Не скрывая любопытства, она произнесла:
— Интересно. И несмотря на это, ты еще жив… и свободен? Что же он ответил?
— Он расхохотался и ответил: «Люди не будут повиноваться бухгалтеру. Им нужен повелитель, который будет защищать их от всех перемен». Но он согласился со мной в том, что представляет собою основную угрозу для собственной империи.
— Почему он заговорил об этом?
— Я сумел убедить его в том, что понимаю все его трудности и способен помочь.
— Ну и что же ты пообещал ему?
Гхола молчал, бросив топтер на подветренное крыло, чтобы опуститься на крышу цитадели возле охранников.
— Я требую, чтобы ты все рассказал мне.
— Я не уверен, что вы поймете…
— Ну, это решать не тебе! Повелеваю, немедленно говори!
— Позвольте мне сперва приземлиться, — отвечал гхола. Не дожидаясь согласия, он выпустил главные посадочные опоры и, затормозив широко раскрытыми крыльями, опустился на ярко-оранжевую площадку, поднятую над крышей.
— А теперь — говори! — приказала Алия.
— Я сказал ему, что иногда нет ничего сложнее, чем продлевать собственное существование.
Она покачала головой:
— Это же… это же…
— Горькая пилюля, — закончил он за нее.
— Горькая чушь!
— У величайшего из владетельных графов и у презреннейшего из наемных серфов одни и те же проблемы. И ты не наймешь никого, кто решил бы их за тебя, будь он даже ментат. В писаниях и в чужих свидетельствах напрасно искать готовых ответов. И некому перевязать рану: ни слуге, ни ученику. Человек должен залечить ее сам, прежде чем у всех на глазах истечет кровью.
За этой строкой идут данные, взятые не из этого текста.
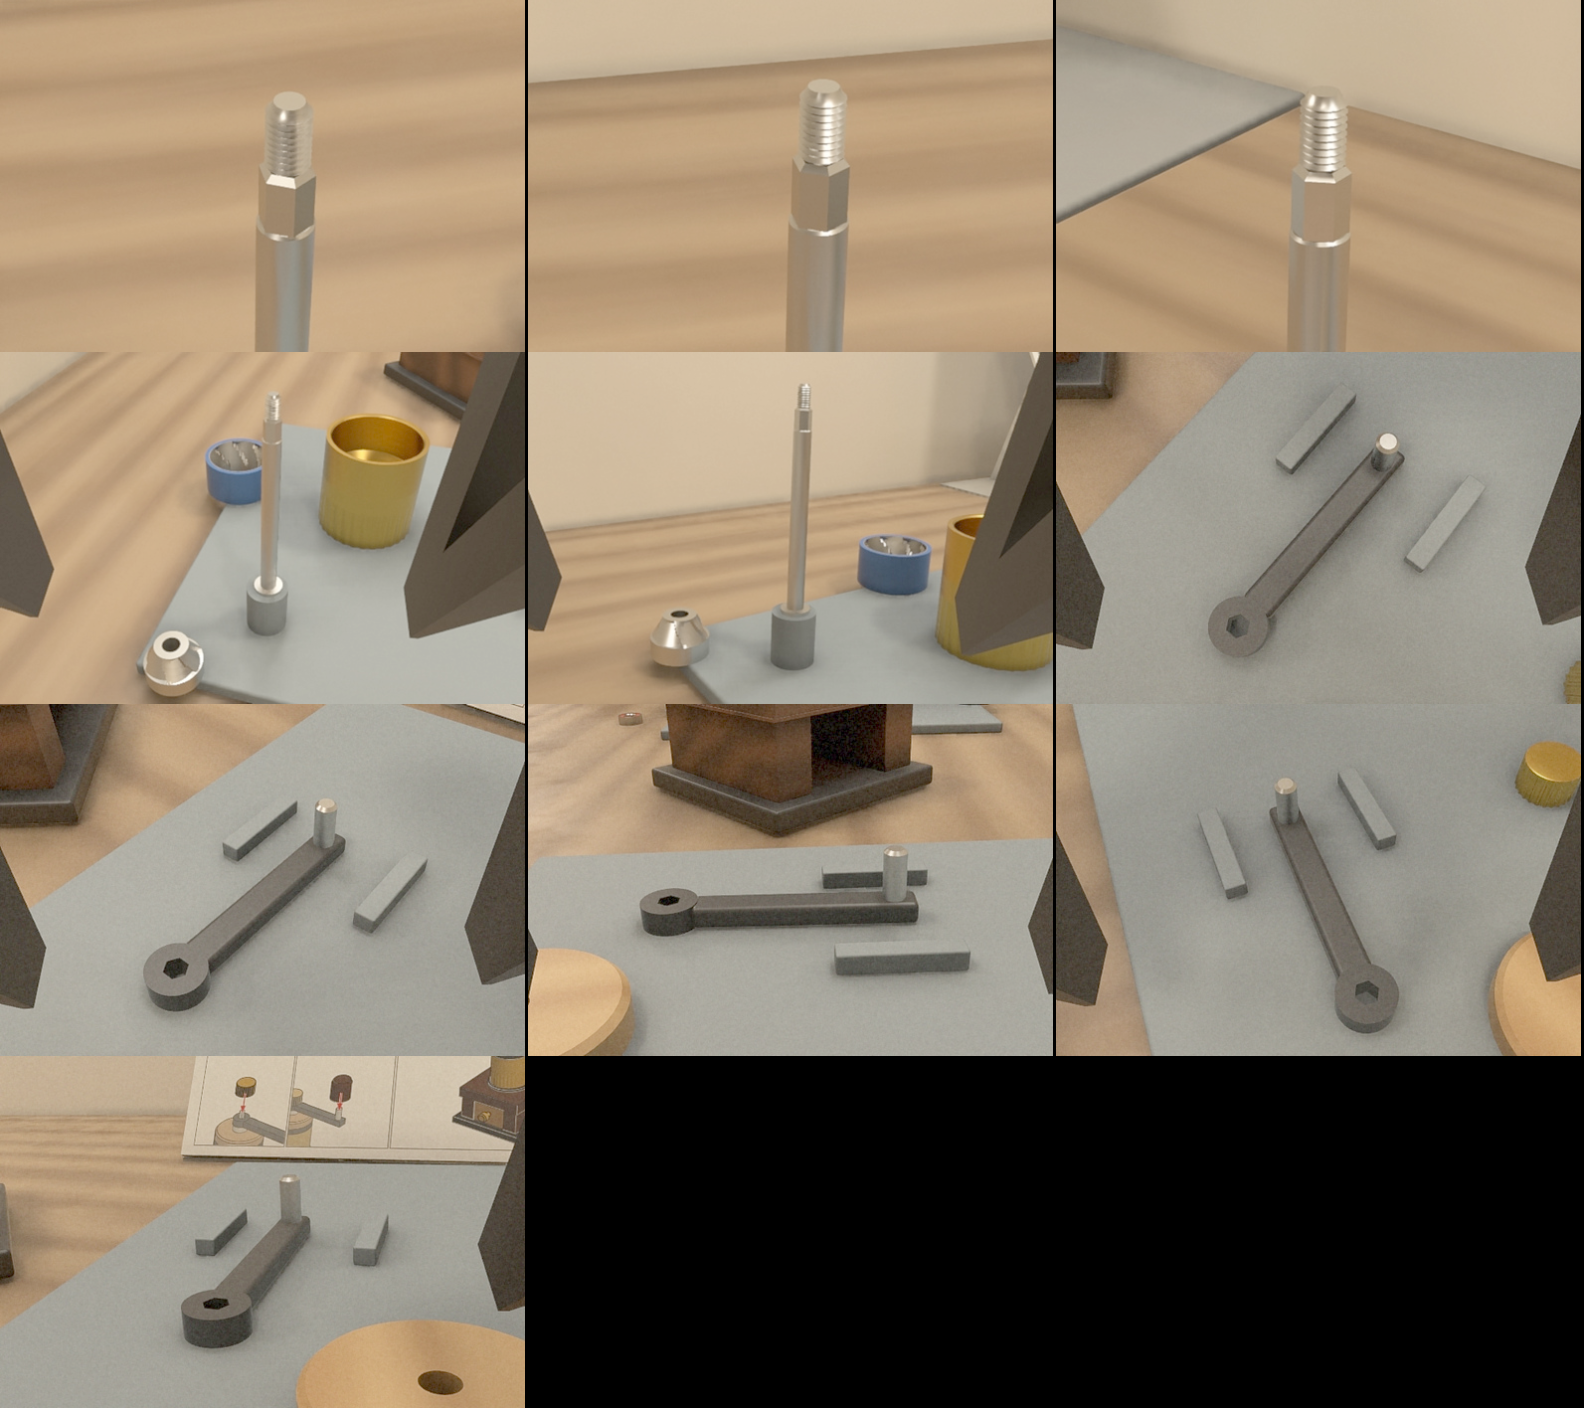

Она резко отвернулась от него, успев при этом понять, что таким образом выдает собственные чувства. Как без хитростей Голоса, без прочих ведьмовских штучек сумел он проникнуть в ее психику? Как он смог совершить такое?
— И что ты посоветовал ему? — прошептала она.
— Судить, наводить порядок.
Алия взглянула на охранников, отметив, как терпеливо они ожидали, соблюдая строгий порядок.
— Дарить правосудие… — прошептала она.
— Да нет же! — отрезал он. — Я просто предложил ему судить, руководствуясь одним лишь принципом.
— А именно?
— Поддерживать друзей и губить врагов.
— Иначе говоря, судить несправедливо.
— А что есть справедливость? При столкновении двух сил, каждая бывает по-своему правой. Император всегда может явить свою волю: если конфликт нельзя предотвратить, его можно разрешить.
— Как?
— Простейшим способом: принимая решения.
— В пользу друзей и против врагов.
— Но разве в этом не чувствуется стабильность? Людям нужен порядок, каким бы он ни был. Все мы узники, рабы собственных страстей; все видят, что война стала развлечением для богатых. Понимание подобных закономерностей опасно. В этом нарушение порядка.
— Я обязана предупредить своего брата: ты слишком опасен, а потому тебя следует уничтожить, — сказала она, оборачиваясь лицом к гхоле.